Other countries are taking note. Greece introduced a €100,000 flat tax regime in 2019, but its additional €500,000 investment requirement makes it less attractive than Italy’s model. In the UK, lobbyists are advocating for an Italian-style flat tax to stem the outflow of wealth following the non-dom regime’s abolition. However, critics warn of a “race to the bottom,” where countries compete to offer the lowest taxes, potentially eroding public budgets and exacerbating inequality.

Chart: Italy’s Rise in Global Wealth Migration Rankings

The Allure of Italy: Beyond Taxes

While taxes are a primary driver, Italy’s appeal extends beyond financial incentives. The country’s lifestyle—epitomized by Lake Como’s serene views, world-class cuisine, and cultural heritage—attracts HNWIs seeking a blend of luxury and tranquility. Milan’s evolution from an industrial city to a global hub for finance, fashion, and creativity further enhances its draw. The city’s proximity to Lake Como and its role as a gateway to the Alps make it a prime destination for the wealthy.

Businesses are also capitalizing on this trend. For instance, Anna Cipriani, whose family founded the iconic Harry’s Bar in Venice, returned to Italy to establish a hub for entrepreneurs in Milan. The city’s transformation, fueled by policies like the Transition 5.0 plan (formerly Industria 4.0), offers tax credits and incentives for investments in digital and green infrastructure, further enticing HNWIs to relocate and invest.

Challenges and the Road Ahead

Despite its success, Italy’s flat tax regime is not without controversy. The policy’s simplicity, while attractive, has drawn criticism for failing to mandate local investment, potentially limiting its broader economic impact. The Italian Court of Auditors has cautioned that the country risks becoming a tax haven, with revenue from the flat tax—while significant—representing only a fraction of Italy’s public debt and deficit.

Moreover, the concentration of wealth in specific regions raises concerns about inequality.
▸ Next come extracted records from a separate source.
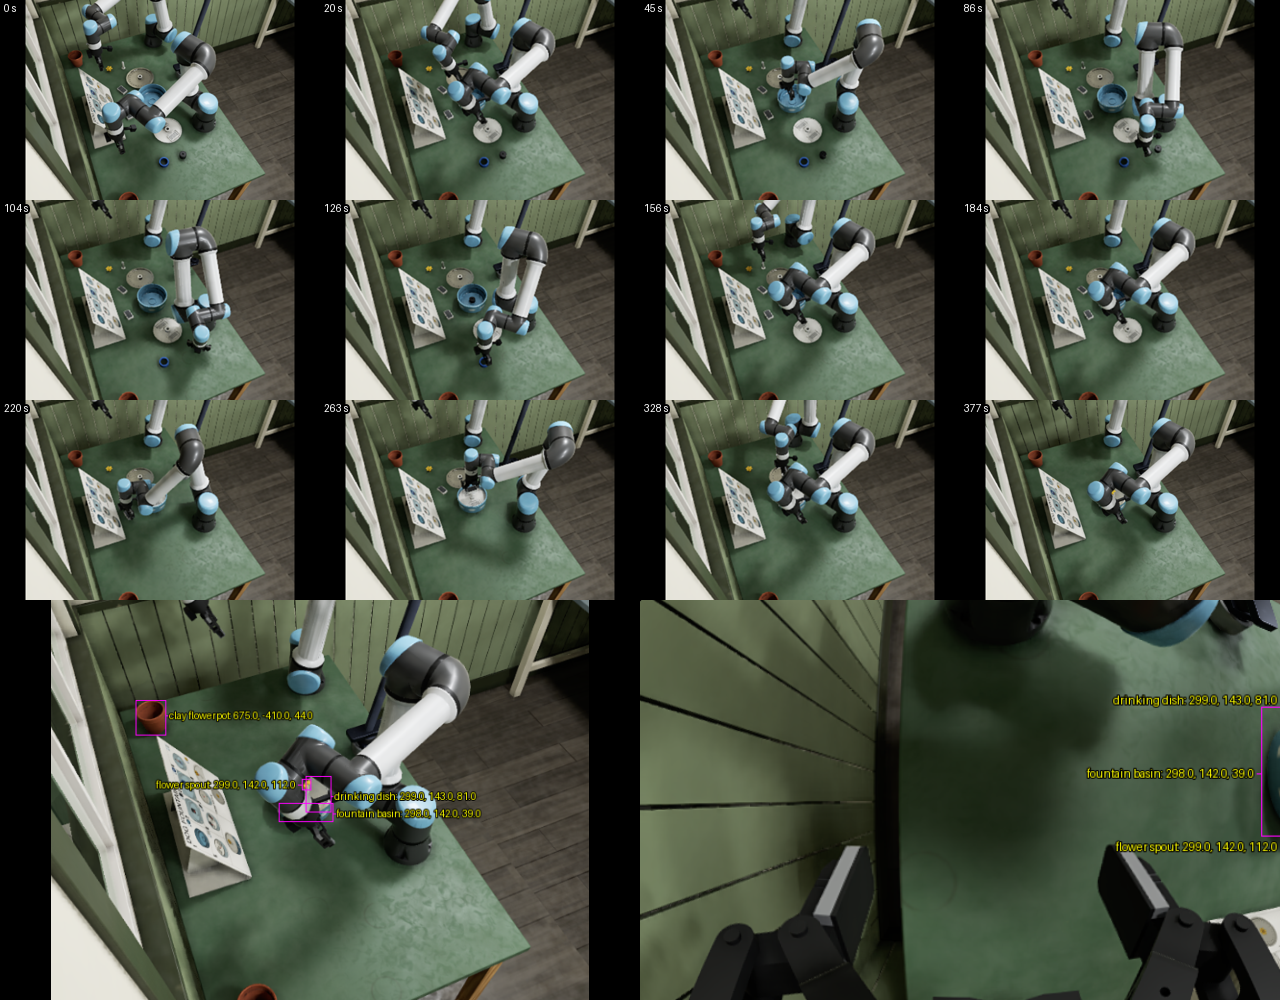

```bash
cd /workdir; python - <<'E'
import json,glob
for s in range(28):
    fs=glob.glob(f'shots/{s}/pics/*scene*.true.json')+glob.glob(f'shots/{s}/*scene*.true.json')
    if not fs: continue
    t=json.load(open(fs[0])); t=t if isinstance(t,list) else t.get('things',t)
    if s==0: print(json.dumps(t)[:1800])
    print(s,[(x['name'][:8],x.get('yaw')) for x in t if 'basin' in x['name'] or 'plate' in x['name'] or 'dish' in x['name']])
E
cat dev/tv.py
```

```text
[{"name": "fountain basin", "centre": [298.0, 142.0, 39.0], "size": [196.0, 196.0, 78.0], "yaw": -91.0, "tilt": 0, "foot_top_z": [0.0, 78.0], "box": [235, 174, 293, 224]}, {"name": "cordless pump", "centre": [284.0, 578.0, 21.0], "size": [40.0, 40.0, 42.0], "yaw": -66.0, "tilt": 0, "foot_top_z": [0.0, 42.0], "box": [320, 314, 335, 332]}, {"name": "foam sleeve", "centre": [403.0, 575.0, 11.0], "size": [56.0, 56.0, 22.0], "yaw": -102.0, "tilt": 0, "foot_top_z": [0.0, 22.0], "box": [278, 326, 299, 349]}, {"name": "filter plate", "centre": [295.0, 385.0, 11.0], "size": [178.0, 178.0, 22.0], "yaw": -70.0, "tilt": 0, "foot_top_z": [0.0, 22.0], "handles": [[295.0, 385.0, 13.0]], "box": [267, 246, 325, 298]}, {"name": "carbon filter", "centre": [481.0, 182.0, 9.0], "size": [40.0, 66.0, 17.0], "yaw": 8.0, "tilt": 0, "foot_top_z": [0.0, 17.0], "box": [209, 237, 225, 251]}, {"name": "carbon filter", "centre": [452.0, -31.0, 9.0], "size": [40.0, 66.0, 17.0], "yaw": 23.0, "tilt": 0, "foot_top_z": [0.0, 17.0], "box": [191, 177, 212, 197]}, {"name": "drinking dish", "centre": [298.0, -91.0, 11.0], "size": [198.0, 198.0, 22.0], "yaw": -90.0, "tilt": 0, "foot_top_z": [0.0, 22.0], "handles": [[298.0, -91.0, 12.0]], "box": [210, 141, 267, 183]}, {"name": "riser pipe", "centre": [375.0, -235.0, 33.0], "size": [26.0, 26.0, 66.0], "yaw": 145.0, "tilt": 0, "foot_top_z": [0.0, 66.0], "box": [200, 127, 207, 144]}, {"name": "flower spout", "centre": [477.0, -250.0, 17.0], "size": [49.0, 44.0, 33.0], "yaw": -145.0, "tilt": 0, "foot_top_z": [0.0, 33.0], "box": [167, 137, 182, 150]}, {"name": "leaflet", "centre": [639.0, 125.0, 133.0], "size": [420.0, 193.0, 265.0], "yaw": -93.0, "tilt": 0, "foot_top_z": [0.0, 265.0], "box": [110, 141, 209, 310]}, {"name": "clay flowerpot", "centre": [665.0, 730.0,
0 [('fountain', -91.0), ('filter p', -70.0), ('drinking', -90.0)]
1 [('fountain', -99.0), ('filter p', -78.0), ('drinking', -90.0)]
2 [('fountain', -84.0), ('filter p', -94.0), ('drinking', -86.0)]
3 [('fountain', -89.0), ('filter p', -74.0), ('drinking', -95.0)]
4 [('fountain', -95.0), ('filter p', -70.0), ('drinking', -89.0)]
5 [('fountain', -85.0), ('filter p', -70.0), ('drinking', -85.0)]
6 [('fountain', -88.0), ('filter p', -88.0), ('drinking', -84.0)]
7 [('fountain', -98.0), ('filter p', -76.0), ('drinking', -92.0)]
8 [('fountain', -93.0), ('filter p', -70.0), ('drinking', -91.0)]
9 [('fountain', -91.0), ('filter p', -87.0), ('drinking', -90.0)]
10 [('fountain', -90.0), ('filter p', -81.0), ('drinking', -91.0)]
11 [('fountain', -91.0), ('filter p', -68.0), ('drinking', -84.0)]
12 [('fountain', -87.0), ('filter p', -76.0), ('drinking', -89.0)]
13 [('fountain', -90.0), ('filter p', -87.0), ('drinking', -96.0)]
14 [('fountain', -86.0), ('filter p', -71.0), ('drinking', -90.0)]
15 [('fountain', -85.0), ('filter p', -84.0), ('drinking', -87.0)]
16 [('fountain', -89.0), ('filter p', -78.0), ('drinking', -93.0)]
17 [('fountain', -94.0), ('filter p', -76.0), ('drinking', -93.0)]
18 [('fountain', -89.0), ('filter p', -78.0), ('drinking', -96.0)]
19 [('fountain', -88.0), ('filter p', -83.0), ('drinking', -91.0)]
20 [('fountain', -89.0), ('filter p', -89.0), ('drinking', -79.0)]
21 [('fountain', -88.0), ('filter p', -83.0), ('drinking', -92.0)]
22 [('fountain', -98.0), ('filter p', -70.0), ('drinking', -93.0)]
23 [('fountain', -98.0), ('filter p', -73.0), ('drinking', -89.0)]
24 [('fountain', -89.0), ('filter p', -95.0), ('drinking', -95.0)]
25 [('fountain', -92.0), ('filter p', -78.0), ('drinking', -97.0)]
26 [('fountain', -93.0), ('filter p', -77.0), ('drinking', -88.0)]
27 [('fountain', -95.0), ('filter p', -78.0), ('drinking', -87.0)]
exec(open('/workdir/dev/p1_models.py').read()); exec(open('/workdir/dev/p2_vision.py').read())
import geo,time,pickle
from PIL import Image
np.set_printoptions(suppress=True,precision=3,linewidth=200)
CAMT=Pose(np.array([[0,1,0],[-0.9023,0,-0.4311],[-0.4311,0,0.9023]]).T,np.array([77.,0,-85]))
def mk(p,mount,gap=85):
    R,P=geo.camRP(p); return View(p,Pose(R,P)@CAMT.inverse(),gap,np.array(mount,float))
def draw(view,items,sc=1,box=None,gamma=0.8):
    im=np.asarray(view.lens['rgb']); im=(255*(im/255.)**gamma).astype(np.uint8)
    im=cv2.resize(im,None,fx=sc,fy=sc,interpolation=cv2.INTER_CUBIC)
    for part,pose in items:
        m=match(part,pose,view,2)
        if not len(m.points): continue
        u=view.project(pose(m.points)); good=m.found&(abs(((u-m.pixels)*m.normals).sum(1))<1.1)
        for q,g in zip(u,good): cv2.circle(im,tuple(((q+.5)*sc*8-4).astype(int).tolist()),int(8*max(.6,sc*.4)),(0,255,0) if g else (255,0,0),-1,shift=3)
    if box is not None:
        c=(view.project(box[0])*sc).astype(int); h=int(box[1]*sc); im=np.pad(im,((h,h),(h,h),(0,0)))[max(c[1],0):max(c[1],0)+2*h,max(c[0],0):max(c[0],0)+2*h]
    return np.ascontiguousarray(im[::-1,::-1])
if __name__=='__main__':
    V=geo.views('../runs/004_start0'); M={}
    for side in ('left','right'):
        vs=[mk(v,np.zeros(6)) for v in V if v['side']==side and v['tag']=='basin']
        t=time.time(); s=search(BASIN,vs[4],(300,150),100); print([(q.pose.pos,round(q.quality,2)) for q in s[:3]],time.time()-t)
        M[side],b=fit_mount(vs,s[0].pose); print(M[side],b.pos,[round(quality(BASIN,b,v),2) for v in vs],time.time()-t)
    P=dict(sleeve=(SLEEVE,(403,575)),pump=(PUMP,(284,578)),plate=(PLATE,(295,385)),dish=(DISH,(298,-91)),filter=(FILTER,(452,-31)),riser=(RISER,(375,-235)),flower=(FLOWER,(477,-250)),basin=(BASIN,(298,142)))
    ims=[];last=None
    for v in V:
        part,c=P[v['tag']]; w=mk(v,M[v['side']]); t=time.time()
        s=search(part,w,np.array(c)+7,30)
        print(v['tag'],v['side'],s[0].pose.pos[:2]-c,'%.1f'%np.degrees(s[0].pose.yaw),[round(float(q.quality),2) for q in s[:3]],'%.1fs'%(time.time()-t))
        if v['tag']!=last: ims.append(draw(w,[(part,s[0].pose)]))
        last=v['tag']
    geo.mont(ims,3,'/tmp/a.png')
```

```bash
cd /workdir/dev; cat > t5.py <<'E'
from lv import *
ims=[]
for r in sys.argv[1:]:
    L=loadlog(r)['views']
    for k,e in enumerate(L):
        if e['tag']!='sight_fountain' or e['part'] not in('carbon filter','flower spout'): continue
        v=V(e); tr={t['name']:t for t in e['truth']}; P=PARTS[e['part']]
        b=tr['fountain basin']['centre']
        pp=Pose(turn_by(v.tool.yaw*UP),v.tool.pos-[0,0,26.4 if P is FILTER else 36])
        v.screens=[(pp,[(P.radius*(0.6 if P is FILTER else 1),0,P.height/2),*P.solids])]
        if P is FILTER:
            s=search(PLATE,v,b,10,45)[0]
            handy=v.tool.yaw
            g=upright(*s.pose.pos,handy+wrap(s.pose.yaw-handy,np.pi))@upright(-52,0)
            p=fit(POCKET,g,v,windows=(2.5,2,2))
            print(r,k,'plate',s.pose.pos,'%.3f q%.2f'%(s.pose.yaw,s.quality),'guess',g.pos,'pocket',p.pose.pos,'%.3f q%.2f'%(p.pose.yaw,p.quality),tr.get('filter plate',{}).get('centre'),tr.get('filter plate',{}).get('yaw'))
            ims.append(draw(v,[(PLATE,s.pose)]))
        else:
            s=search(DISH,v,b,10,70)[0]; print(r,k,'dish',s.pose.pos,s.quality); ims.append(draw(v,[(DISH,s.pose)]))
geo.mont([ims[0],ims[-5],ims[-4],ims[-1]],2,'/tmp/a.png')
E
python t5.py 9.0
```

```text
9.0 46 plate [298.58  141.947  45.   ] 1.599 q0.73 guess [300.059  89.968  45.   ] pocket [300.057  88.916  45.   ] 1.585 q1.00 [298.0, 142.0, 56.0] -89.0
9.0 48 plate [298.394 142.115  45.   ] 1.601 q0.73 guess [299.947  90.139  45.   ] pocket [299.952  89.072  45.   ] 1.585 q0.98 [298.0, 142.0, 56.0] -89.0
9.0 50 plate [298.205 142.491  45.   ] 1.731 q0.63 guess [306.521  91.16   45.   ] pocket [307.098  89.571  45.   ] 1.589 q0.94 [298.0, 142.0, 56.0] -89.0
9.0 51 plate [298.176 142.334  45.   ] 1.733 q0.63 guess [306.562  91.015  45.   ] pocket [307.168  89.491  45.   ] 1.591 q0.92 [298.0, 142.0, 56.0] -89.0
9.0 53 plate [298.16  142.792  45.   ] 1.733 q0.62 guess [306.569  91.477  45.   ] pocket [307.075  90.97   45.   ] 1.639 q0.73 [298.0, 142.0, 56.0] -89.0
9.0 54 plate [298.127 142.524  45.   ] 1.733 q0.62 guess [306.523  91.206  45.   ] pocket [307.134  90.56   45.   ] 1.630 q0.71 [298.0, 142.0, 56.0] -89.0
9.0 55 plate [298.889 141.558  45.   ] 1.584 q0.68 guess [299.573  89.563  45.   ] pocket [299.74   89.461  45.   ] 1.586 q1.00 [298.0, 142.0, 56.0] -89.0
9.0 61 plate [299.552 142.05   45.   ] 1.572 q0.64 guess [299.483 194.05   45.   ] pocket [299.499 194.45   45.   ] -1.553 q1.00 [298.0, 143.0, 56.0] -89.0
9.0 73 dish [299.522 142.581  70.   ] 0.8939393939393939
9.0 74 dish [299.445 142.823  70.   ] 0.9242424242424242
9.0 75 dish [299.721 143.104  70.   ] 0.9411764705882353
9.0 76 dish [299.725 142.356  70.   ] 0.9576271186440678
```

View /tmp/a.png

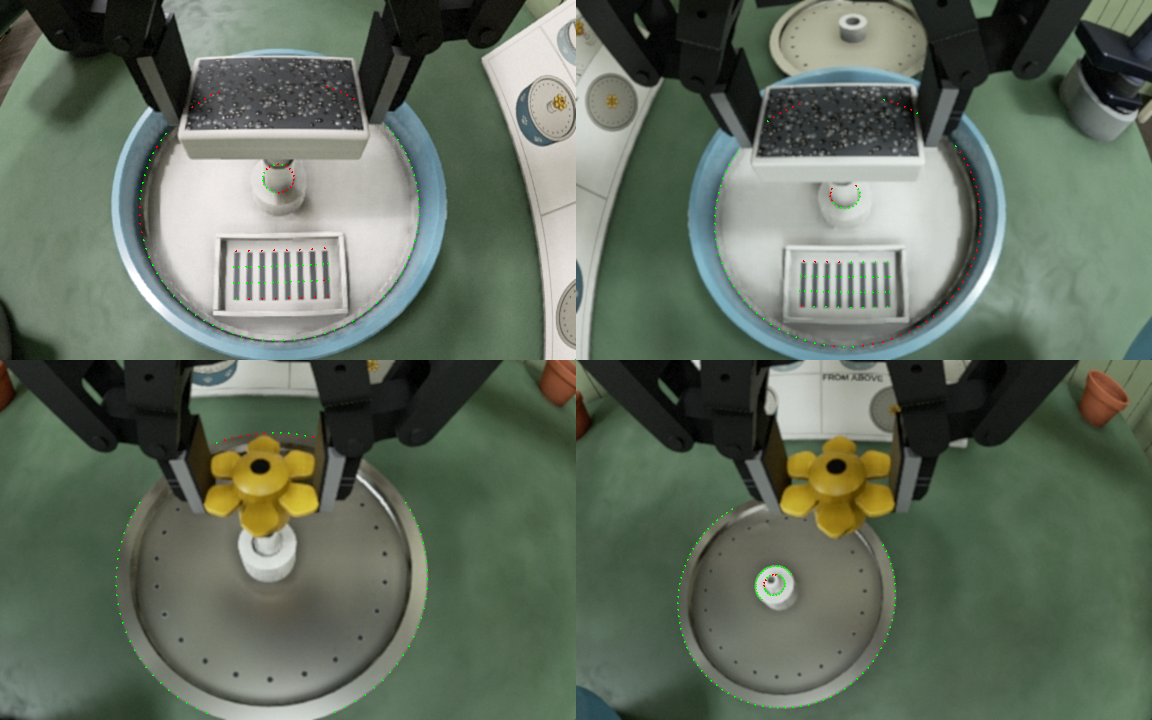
As property prices skyrocket, locals face housing affordability challenges, particularly in cities like Milan and tourist hotspots like Venice. The economic benefits of wealthy migration, such as job creation, are undeniable, but they must be balanced against these social costs.

Looking ahead, Italy’s model may inspire other nations, but it also highlights the delicate balance between attracting wealth and maintaining equitable growth. As global competition for HNWIs intensifies, countries must weigh the benefits of tax incentives against the risks of eroding their tax base and exacerbating inequality.

Conclusion

Italy’s rise as a top destination for the world’s ultra-wealthy is a testament to its strategic tax policies, vibrant lifestyle, and economic opportunities. The flat tax regime has positioned the country as a leader in the global race for wealthy migrants, driving significant economic activity in real estate, hospitality, and beyond. However, the challenges of rising inequality and concentrated wealth underscore the need for careful policy design. As Italy continues to attract millionaires and billionaires, its experience offers valuable lessons for other nations seeking to balance economic growth with social equity in an increasingly mobile world of wealth.